Mixed movement in the dollar saw such advance 0.6% against the yen overnight but settle back 0.4% versus the euro, 0.5% relative to the peso, and 0.2% vis-a-vis the Canadian dollar. The DXY dollar index is 1.5% softer than last week’s two-decade high.
In this counter-trend trading session, bitcoin has recovered 1.8%, and ten-year sovereign debt yields have undergone diverse changes too, with those in Greece and Italy down 13 and 4 basis points, and those in the U.S. and Germany up 6 and 2 basis points.
Prices for WTI oil and gold are up 1.2% and down 0.3%, respectively.
Euroland’s current account posted deficits during April on both a seasonally adjusted basis (-EUR 5.8 billion) and in unadjusted terms (-EUR 5.4 billion). Sanctions against Russia have squeezed exports, and high commodity prices have lifted import costs. The seasonally adjusted deficit was larger than March’s shortfall of EUR 1.6 billion, and the unadjusted surplus of EUR 186 billion over the past twelve reported months was 41% smaller than a year earlier. As a percent of GDP, the cumulative surplus shrunk to 1.5% over the past 12-month period from 2.7% in the year through April 2021.

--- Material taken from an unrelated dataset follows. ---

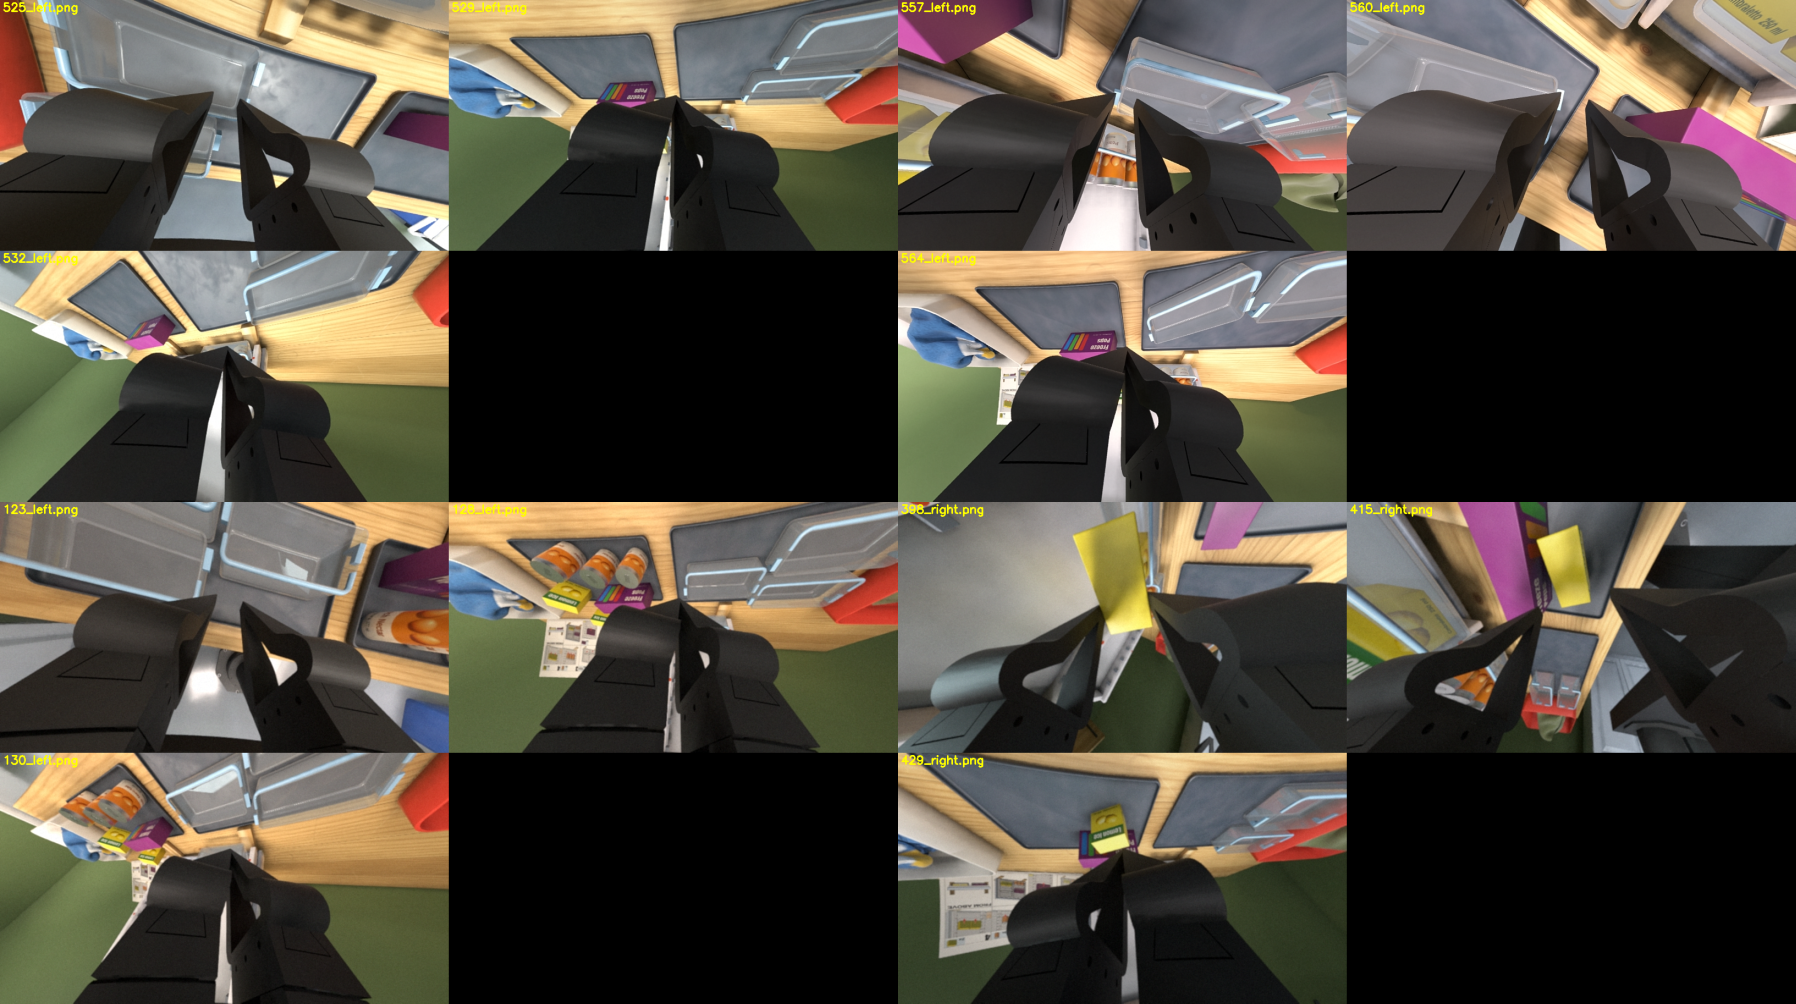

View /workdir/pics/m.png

Euroland’s loss has been Russia’s gain and reflected in the ruble, which touched a 7-year high overnight.
Polish producer price inflation accelerated 0.6 percentage points to a 321-month high of 24.7% in May. Latvian PPI inflation advanced 2.2 percentage points to a record high of 31.5% last month. But CPI inflation in Hong Hong settled back to a 4-month low of 1.2%.
The British Rightmove house price index registered its smallest 12-month increase (9.7%) in four months during June, and the orders component of the Confederation of British Industry’s monthly industrial trends survey retreated to a 2-month low of 18 in June from a reading of 26 in May.
The Westpac New Zealand consumer confidence index plunged to a 30-plus-year low of 78.7 this calendar quarter from readings of 92.1 in the first quarter, 99.1 in the final quarter of 2021 and 110.0 in the third quarter of 202o.
Published minutes from the Reserve Bank of Australia’s policy meeting this month affirmed that more rate hikes will be needed and committed to restoring in-target inflation, that is within a 2-3% corridor. But further cresting is projected in the near-term to around 7% later this year.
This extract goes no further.